For example, use “black shoes” to get results where the words ‘black’ and ‘shoes’ appear together, eg ‘black shoes for sale’. Quotation marksĪlthough not strictly a Boolean operator, quotation marks can be used to get more accurate results. Some search engines use a minus sign in front of the word instead of NOT, eg -brown. The query ‘shoes NOT brown’ will return results that contain the word shoes but NOT the word brown. NOT tells a search engine what to ignore. Californias earliest Black settlers bought land only for it to be stolen. Most search engines would interpret this as ‘black OR white AND shoes’. And combines search terms so that each search result contains all of the terms. You can use these operators to create a very broad or very narrow search. The Boolean search operators are and, or and not. Use OR to request an alternative, for example ‘black OR white shoes’. Knowledge Boolean logic defines logical relationships between terms in a search. This won’t guarantee that the words will appear next to each other, only that both words will be present in results, eg ‘black T-shirts and purple shoes for sale’.

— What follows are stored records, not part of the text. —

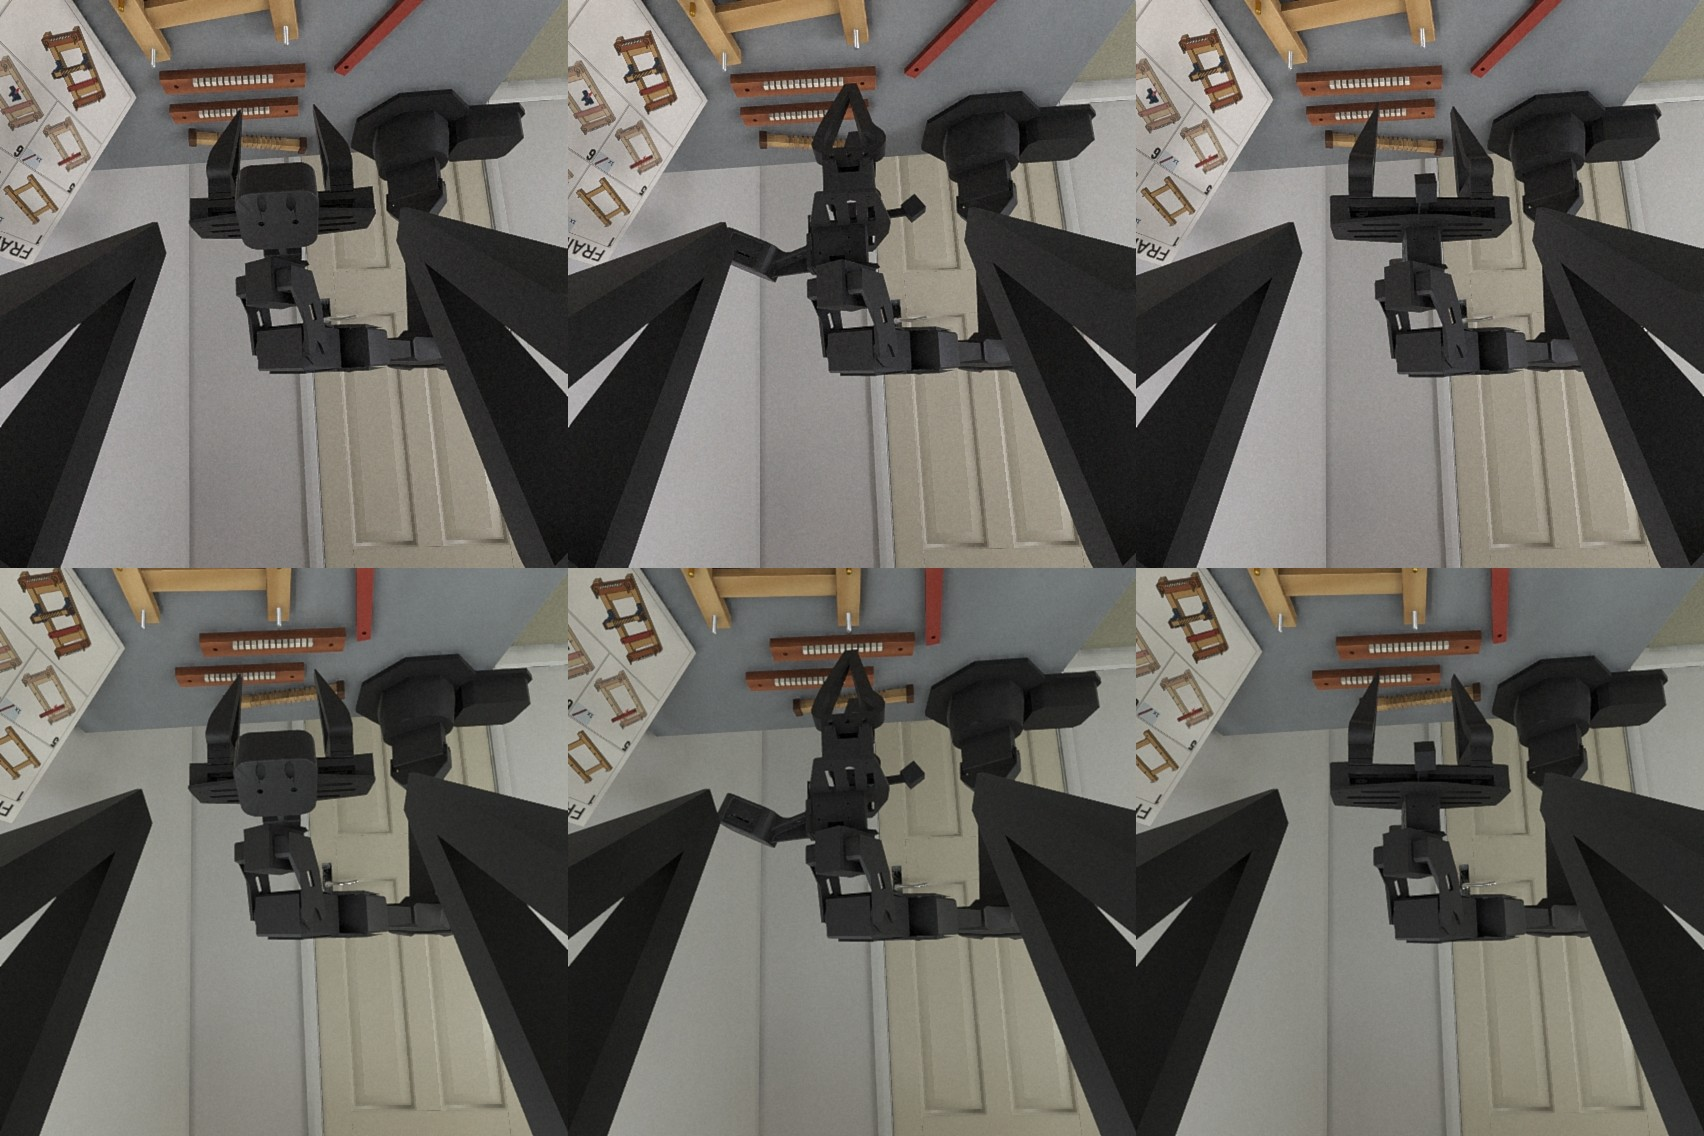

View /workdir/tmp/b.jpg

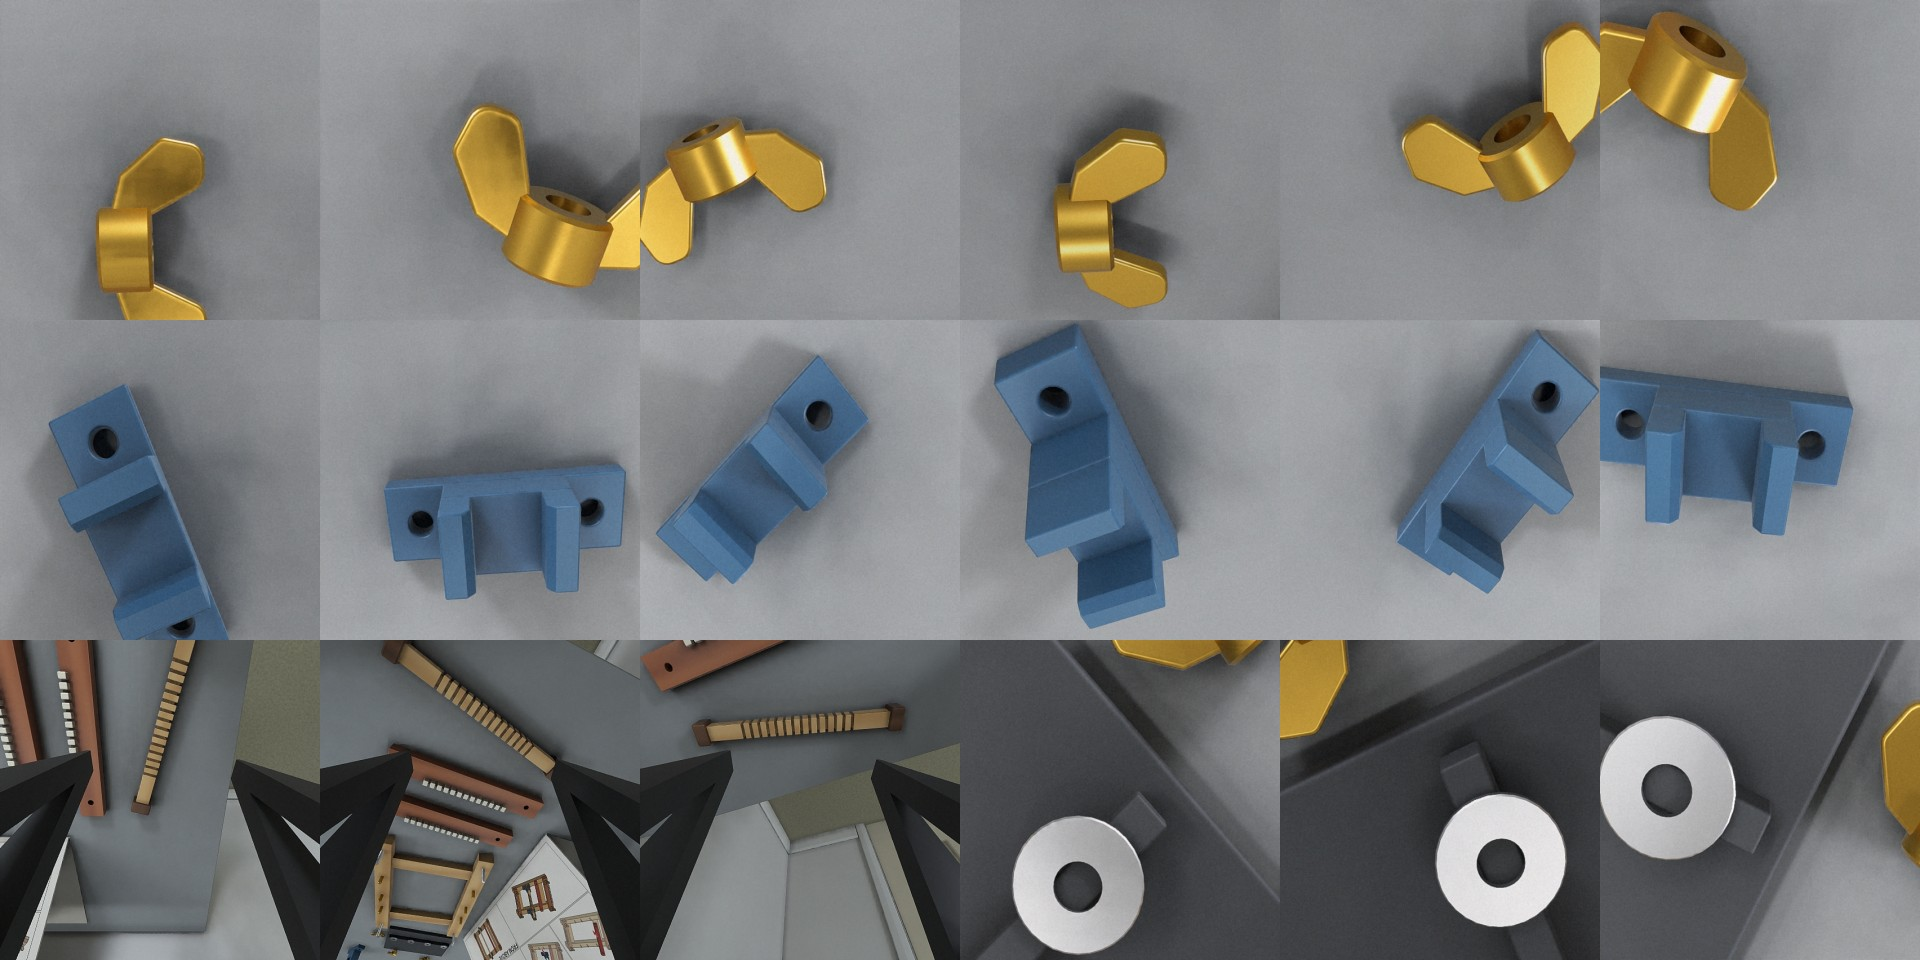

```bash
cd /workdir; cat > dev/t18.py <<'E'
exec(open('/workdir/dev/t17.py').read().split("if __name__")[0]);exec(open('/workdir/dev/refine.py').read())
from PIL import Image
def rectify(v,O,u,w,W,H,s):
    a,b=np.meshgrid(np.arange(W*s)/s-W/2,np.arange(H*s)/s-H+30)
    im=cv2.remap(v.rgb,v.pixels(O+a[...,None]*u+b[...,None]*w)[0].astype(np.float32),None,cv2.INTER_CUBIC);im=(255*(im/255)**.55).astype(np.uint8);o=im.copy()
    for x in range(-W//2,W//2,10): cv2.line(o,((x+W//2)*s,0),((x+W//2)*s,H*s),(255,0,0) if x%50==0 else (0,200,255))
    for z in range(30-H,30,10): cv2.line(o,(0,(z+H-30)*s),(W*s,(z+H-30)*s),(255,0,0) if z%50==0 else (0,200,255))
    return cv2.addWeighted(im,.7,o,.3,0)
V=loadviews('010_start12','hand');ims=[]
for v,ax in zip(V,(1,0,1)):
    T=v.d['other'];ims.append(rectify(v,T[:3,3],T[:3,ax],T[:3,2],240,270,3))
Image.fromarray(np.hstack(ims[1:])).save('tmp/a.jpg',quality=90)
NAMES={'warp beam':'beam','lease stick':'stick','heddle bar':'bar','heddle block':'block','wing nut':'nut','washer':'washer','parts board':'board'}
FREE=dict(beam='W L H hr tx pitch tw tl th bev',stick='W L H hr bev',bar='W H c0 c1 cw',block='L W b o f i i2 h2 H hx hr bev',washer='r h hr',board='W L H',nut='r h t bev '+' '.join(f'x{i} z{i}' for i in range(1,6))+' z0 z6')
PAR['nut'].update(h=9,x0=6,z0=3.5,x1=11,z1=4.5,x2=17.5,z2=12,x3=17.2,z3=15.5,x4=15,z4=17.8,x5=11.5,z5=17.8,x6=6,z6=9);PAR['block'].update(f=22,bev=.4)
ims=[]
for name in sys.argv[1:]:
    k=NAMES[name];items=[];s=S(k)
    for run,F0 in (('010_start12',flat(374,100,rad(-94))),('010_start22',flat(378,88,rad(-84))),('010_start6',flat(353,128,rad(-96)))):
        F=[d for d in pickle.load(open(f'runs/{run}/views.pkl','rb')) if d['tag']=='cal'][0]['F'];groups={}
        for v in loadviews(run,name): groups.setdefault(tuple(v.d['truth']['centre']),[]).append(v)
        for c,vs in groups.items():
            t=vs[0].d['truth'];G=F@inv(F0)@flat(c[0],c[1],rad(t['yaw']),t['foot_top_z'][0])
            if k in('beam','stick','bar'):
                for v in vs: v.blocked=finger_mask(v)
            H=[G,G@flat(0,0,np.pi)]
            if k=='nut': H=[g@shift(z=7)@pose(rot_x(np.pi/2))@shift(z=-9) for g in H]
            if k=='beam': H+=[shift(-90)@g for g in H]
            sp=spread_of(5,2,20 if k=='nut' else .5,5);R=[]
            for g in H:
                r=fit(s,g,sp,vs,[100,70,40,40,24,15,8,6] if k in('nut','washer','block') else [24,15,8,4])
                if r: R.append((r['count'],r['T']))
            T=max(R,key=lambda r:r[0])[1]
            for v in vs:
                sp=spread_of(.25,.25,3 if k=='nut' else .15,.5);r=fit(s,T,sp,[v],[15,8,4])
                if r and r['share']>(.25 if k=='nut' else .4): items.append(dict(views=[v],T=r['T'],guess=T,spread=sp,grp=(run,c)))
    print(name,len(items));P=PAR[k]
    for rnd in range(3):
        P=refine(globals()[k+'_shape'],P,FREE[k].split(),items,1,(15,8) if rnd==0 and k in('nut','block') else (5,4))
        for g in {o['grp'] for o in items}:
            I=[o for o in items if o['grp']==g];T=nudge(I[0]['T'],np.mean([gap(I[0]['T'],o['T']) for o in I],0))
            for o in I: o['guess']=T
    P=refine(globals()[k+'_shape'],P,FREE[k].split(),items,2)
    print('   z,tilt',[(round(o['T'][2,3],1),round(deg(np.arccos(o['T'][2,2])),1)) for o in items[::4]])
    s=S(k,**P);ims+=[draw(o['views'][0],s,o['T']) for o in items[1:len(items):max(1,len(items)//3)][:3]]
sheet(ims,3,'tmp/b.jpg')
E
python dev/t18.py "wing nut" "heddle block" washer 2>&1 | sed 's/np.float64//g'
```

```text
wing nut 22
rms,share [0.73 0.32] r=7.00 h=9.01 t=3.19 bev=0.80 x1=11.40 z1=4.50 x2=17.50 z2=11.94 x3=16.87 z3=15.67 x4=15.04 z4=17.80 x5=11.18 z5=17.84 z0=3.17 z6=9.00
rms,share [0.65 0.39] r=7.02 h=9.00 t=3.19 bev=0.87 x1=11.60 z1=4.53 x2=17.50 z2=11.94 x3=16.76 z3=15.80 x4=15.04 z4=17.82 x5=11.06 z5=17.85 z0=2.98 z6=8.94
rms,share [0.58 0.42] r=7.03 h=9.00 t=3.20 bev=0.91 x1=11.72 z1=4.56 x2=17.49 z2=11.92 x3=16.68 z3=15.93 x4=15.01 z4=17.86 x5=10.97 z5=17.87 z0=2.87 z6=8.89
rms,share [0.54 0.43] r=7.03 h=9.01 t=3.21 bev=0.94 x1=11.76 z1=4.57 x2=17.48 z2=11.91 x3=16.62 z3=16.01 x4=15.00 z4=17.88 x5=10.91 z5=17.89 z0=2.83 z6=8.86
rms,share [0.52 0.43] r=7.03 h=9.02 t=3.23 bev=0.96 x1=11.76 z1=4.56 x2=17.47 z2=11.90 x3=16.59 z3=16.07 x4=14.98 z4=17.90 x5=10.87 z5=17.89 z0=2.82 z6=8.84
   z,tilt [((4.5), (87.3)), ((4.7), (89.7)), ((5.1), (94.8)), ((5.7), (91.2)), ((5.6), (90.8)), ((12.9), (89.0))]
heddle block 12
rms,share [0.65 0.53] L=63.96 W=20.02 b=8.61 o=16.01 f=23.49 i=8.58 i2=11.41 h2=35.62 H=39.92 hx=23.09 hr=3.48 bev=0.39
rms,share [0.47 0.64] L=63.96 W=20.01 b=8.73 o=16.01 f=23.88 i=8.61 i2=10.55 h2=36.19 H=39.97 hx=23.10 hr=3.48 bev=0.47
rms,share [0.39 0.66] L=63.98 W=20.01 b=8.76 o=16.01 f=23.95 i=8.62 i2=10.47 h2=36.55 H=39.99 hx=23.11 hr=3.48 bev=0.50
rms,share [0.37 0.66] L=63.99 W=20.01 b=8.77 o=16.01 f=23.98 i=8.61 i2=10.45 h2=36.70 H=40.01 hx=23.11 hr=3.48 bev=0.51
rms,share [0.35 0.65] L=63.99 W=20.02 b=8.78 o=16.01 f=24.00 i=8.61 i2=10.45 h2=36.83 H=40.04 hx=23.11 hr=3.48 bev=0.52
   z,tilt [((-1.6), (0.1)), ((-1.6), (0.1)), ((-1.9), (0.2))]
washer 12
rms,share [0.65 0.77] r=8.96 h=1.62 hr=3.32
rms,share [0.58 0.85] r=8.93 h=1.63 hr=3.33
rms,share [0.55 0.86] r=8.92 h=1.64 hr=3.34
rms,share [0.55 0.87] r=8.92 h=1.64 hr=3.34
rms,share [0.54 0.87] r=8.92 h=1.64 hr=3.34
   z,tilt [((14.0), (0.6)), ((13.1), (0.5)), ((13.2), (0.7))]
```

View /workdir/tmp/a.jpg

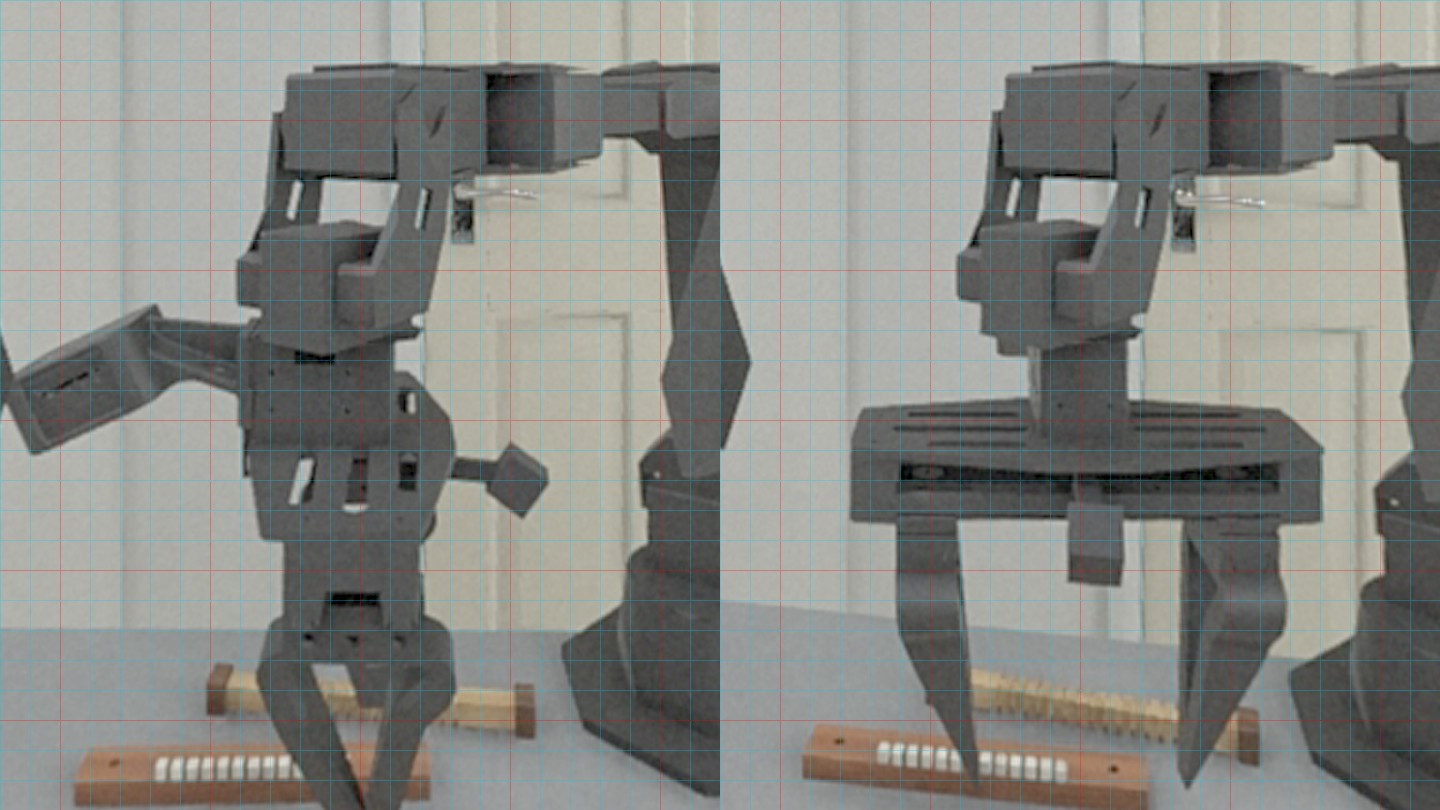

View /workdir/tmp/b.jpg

Sometimes you have to add AND to get results that contain both words. In general, search engines treat the query ‘black shoes’ as ‘black AND shoes’ - which means results must contain both words, eg ‘black shiny shoes for sale’. You may get results that contain only one of the two words, eg ‘purple shoes for sale’ or ‘black T-shirts for sale’. The words 'black' and 'shoes' will return results that contain the words 'black' and/or 'shoes'. They can be used to get more accurate search results. AND is intersection, OR is union.The most common Boolean operators are AND, OR and NOT (always in capitals). Now, you simply do set oporations on bunch of sets. Note that this model actually allows AND semantics by setting alpha=1, and OR semantics by alpha!=1.īoolean search is basically set terminology:Įach term is associated with a set that contains all the documents that have this term in them. Now - when we have a query of more than one term: q=t1 t2. a common technique is: P(word|document) = alpha*#occurances(word,document)/|document| + (1-alpha)*#occurances(word,corpus)/|corpus| To avoid having probability zero - we usually add smoothing technique. Other models are building a language model out of a document - a language model is described as P(word|M) = the probability of the model M to generate the word.Ī common language model is P(word|document) = #occurances(word,document)/|document| The first is using a boolean model to get candidates, and the 2nd is using vector-space to get a score for each document. In addition, this method has an important advantage - it returns a score associated to each document, and not only a boolean answer "relevant" or "not relevant".Īs-is vector-space does not allow AND,OR oporations, however this is easily solveable by doing 2-phase search. You do not oporate on 'sets', you compare similarity of vectors - this is entirely different model.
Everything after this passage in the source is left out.